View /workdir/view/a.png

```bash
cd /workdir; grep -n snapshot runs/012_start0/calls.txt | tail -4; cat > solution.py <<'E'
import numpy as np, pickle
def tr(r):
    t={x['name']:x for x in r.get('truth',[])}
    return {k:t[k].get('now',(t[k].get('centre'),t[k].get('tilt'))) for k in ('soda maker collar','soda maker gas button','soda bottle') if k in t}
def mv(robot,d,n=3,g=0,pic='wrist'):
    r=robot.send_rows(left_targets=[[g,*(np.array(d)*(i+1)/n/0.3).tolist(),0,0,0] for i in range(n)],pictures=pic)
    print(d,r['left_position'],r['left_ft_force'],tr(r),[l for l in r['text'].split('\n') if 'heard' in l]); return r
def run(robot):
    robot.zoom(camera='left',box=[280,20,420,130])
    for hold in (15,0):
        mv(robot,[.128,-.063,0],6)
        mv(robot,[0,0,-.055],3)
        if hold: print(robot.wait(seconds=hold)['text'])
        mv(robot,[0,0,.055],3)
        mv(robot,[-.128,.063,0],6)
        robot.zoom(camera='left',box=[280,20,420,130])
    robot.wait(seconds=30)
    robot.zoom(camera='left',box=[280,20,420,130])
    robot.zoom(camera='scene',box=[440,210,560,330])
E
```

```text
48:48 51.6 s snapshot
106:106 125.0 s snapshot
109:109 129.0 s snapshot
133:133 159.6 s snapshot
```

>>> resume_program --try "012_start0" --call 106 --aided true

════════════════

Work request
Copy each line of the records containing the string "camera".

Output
    robot.zoom(camera='left',box=[280,20,420,130])
        robot.zoom(camera='left',box=[280,20,420,130])
    robot.zoom(camera='left',box=[280,20,420,130])
    robot.zoom(camera='scene',box=[440,210,560,330])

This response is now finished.